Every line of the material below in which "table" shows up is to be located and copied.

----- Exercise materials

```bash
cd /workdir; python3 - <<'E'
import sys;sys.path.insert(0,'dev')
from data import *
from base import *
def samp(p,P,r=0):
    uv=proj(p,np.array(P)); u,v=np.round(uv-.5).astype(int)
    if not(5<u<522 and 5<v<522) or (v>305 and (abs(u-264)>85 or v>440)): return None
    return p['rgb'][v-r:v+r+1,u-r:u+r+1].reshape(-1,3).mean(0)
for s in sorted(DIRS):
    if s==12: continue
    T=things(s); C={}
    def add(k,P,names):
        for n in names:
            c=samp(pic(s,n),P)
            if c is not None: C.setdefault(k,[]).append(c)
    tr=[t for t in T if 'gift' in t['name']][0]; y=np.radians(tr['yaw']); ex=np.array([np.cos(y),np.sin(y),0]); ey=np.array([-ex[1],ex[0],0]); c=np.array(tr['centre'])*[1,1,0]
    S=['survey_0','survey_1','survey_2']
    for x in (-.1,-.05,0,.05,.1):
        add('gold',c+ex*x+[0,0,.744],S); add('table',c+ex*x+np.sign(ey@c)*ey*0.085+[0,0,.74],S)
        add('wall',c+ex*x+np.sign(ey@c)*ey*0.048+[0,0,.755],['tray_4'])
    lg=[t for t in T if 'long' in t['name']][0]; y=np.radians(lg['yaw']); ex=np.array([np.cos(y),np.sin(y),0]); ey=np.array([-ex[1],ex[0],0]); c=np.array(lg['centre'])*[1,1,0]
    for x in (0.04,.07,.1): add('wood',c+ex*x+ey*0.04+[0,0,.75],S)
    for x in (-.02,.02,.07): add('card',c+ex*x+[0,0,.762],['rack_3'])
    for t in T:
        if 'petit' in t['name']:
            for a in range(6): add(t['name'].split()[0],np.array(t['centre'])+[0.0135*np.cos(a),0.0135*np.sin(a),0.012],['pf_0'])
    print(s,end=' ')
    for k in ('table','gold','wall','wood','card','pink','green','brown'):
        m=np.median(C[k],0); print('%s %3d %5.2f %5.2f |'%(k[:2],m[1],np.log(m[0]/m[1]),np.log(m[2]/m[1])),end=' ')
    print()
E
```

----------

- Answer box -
        add('gold',c+ex*x+[0,0,.744],S); add('table',c+ex*x+np.sign(ey@c)*ey*0.085+[0,0,.74],S)
    for k in ('table','gold','wall','wood','card','pink','green','brown'):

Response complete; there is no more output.